Olhei ao redor: corpos bronzeados, celulares em punho, sorrisos ensaiados para a câmera.

Mas por trás do filtro solar e dos filtros digitais, percebia-se a mesma fragilidade que Cazuza cantava.

Gente vagando pelo mundo derrotada —

não por guerras épicas, mas por pequenas capitulações diárias.

A alma pequena não nasce assim; ela vai se atrofiando como músculo que não se usa.

É o preço de viver remoendo problemas mínimos enquanto o mundo desaba em silêncio.

Espinosa diria que essa tristeza cotidiana é efeito da nossa impotência de agir. Vivemos presos a afetos passivos, esperando que algo externo venha redimir a nossa própria paralisia. Nietzsche talvez gargalhasse, apontando o dedo para a covardia das almas que esperam heróis enquanto fogem de si mesmas.

Enquanto isso, o Tao continua a fluir, indiferente às nossas neuroses. O rio não para para lamentar a pedra; ele a contorna. A natureza não pede piedade — dança com o inevitável.

Mas nós, humanos, teimosos, ficamos esperando que o mundo caiba no nosso sonho estreito, como quem quer engarrafar o vento.

Pra quem não sabe amar / Fica esperando alguém que caiba no seu sonho…

A frase ecoou como mantra invertido.

 Quantas vezes confundimos amor com encaixe? Com moldura? Com posse estética?

O amor verdadeiro, ensinava Fromm, é ato ativo, não espera passiva. Exige coragem — essa mesma coragem que falta aos “caretas e covardes” do refrão.

Na beira mar, uma senhora acendia incensos ao lado de jovens com latinhas e olhos marejados. Todos, de algum modo, eram “iguais em desgraça”. A chuva rala começava a cair, tímida, sobre a fogueira improvisada.

A piedade aqui não é caridade — é súplica filosófica.
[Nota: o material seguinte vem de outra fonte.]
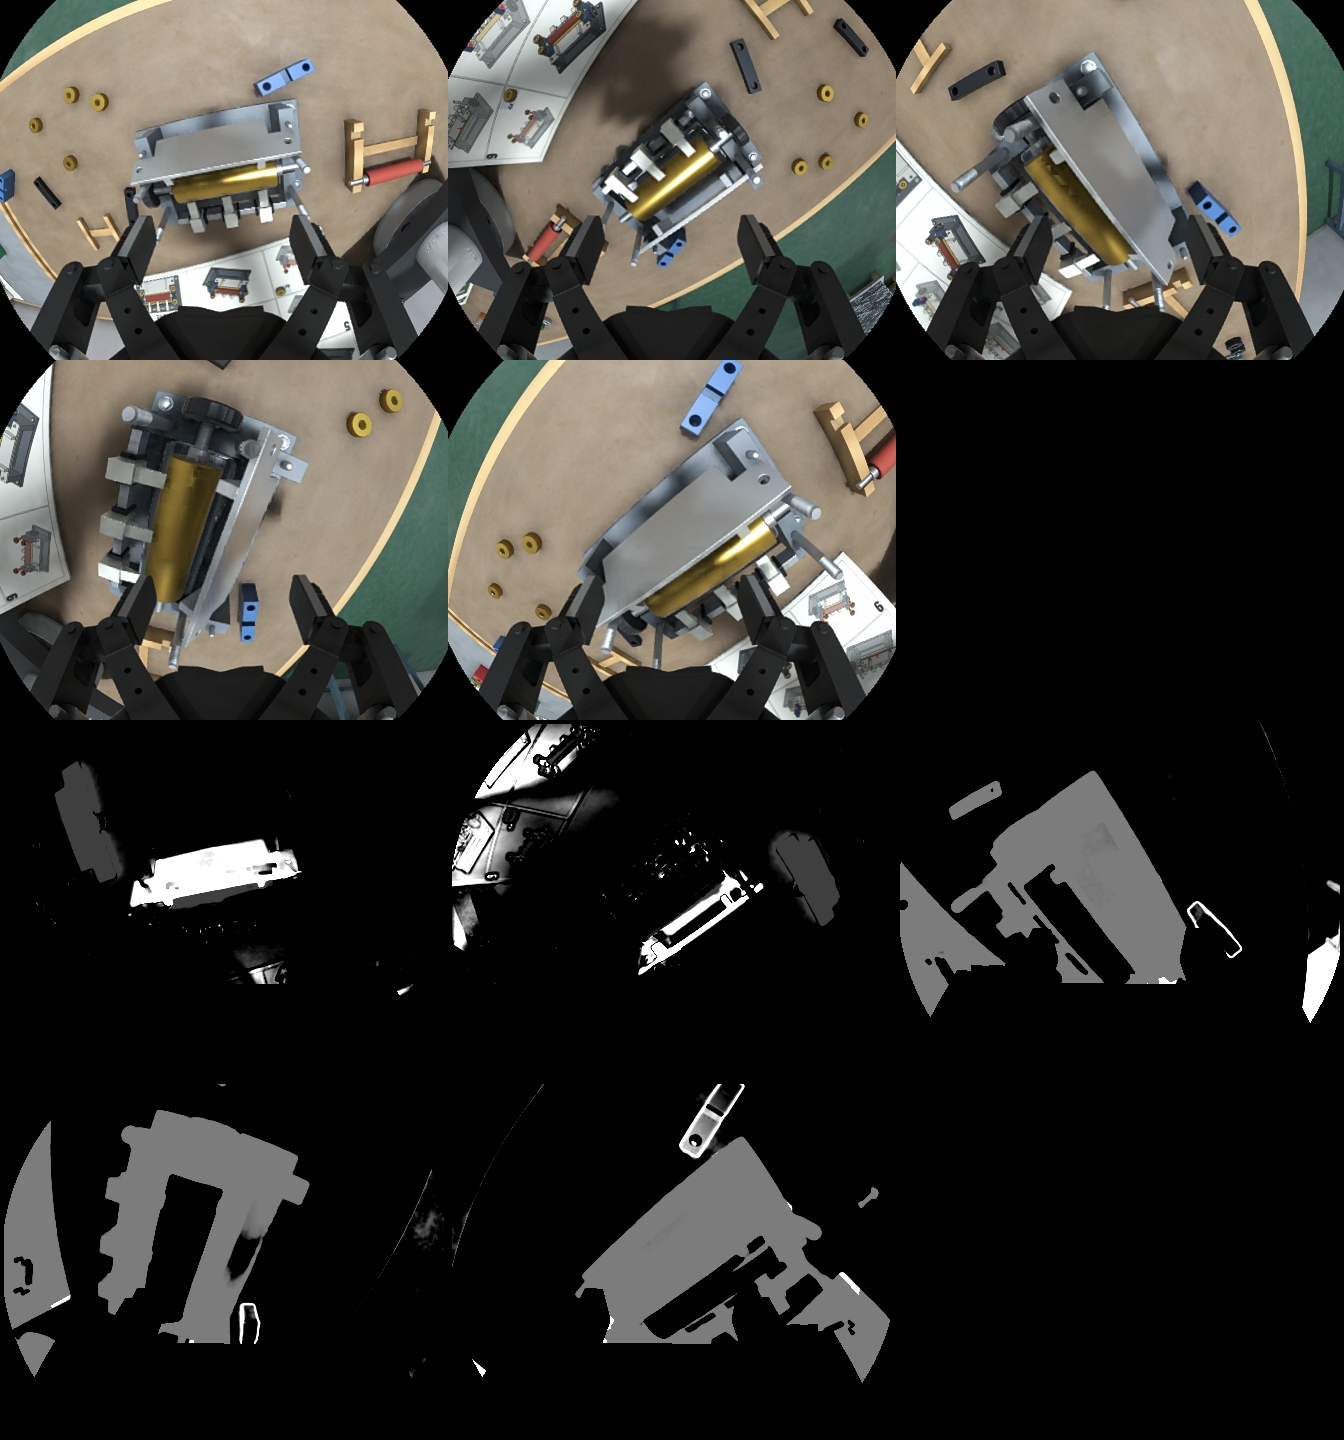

É o reconhecimento de que estamos todos no mesmo barco furado, tentando remar com remos partidos. Pedi piedade também. Mas não para um Deus distante. Pedi piedade a nós mesmos — que tenhamos a grandeza de ver a própria pequenez sem cinismo, e a coragem de não permanecer nela.

O mar avançou um pouco mais. A roda de violão mudou de tom.

E no fundo, entre as ondas e o blues, senti que a crônica não era sobre “eles”, mas sobre “nós”.